Document Type: Research article
Department of Occupational Hygiene, School of Public Health, Shahid Beheshti University of Medical Sciences, Tehran, Iran
Department of Epidemiology, School of Public Health, Shahid Beheshti University of Medical Sciences, Tehran, Iran
cPharmaceutical Sciences Research Center, Shahid Beheshti University of Medical Sciences, Tehran, Iran Department of Toxicology and Pharmacology, School of Pharmacy, Shahid Beheshti University of Medical Sciences, Tehran, Iran
Toxicity bioassays are important tools to determine biological effects of chemical agents on species. The questions remained on, what effects have been imposed on each of the different molecular site of cells by chemical exposure and how to find a pattern for chemical toxicity.
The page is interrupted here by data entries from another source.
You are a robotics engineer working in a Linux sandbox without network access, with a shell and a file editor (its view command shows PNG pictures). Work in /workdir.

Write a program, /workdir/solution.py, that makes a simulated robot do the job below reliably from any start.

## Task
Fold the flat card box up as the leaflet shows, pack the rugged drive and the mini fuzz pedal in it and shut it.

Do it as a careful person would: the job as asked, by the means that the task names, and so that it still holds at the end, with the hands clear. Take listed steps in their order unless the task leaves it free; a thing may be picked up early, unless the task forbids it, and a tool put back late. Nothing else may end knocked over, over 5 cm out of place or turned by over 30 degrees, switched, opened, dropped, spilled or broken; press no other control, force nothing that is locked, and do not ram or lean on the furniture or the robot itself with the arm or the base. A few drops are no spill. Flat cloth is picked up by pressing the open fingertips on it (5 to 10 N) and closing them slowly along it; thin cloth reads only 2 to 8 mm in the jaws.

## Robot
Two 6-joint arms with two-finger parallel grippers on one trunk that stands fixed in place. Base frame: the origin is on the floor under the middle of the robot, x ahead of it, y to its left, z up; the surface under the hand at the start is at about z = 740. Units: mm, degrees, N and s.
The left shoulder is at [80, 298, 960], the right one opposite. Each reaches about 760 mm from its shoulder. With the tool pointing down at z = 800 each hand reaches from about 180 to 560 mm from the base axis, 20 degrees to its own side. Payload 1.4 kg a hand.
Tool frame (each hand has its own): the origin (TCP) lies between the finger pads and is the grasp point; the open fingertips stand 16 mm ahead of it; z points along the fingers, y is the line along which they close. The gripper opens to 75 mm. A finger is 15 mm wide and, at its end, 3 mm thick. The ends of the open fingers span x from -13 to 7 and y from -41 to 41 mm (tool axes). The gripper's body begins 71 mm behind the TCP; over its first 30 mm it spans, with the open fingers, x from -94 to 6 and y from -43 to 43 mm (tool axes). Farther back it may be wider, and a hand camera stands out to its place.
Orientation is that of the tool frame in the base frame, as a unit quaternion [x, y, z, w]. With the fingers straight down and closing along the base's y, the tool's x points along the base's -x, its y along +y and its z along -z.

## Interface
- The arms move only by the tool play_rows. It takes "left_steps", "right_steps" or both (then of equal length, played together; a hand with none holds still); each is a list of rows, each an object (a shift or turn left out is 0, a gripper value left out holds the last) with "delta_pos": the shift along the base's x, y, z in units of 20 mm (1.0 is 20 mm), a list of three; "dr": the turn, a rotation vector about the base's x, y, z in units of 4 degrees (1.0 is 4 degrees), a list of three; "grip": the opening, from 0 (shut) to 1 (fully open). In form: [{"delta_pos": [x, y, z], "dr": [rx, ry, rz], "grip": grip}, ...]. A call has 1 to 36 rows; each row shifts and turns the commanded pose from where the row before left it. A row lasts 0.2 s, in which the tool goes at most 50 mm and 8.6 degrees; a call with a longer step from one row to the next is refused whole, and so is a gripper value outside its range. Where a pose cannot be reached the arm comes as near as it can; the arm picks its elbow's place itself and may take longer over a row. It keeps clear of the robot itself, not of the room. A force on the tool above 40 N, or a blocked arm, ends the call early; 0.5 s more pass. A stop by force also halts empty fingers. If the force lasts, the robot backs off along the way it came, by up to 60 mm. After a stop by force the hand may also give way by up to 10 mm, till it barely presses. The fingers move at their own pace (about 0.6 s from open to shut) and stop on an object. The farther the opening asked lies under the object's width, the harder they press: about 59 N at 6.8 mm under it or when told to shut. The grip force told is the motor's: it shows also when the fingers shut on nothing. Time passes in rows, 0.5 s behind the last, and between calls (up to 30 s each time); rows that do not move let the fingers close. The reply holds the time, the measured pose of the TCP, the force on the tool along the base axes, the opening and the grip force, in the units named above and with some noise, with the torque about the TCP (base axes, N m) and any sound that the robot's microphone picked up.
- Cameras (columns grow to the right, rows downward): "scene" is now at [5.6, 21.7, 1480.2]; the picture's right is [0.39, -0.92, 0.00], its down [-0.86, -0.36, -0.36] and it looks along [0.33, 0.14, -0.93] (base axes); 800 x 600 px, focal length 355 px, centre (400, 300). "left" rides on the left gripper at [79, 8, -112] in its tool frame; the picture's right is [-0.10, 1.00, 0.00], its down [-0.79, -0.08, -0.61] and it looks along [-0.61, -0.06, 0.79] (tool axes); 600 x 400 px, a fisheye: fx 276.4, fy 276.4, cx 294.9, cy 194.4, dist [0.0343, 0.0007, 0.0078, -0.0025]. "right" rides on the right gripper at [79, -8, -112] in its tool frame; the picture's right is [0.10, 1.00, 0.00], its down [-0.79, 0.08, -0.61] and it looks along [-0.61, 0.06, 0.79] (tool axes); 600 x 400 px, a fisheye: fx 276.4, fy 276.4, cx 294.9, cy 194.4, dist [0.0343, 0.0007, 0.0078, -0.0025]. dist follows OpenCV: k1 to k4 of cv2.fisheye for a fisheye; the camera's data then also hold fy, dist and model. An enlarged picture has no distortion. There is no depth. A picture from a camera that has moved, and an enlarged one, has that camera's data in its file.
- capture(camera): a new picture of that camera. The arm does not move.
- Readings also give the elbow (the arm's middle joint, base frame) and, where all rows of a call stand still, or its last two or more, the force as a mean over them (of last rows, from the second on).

To address the questions, HepG2 cell lines were exposed to the different concentrations of cisplatin for 24 hours to result cell mortality in the range of one to one hundred percent. Fourier Transform Infrared spectroscopy (FTIR) has been used in this study to analyze the chemical alterations on HepG2 cell line by cisplatin. Partial least square regression (PLS) analysis was then applied to the FTIR spectrum results to search for a biomarker peak and present the desire cellular effects of cisplatin. The comparison of cellular FTIR spectra after exposure to different concentrations of cisplatin confirmed the binding of cisplatin to DNA through direct interaction of platinum to guanine and thymine bases of DNA. Biochemical Index Spectra (BIS) were defined based on the differences between of normal and cisplatin exposed cells. Information from the BIS was subjected to PLS analysis to trigger any particular relationship between the toxicity spectral response and cisplatin concentration. This approach was capable of predicting the concentration of cisplatin for any particular effects observed in the cellular FTIR spectrum (R2=0.968±0.037).
Our work supports the promises that, FTIR can demonstrate the trace of toxicity before the cells dies. Finally, PLS of FTIR data directly predicts the effective concentration of chemicals in particular cellular components.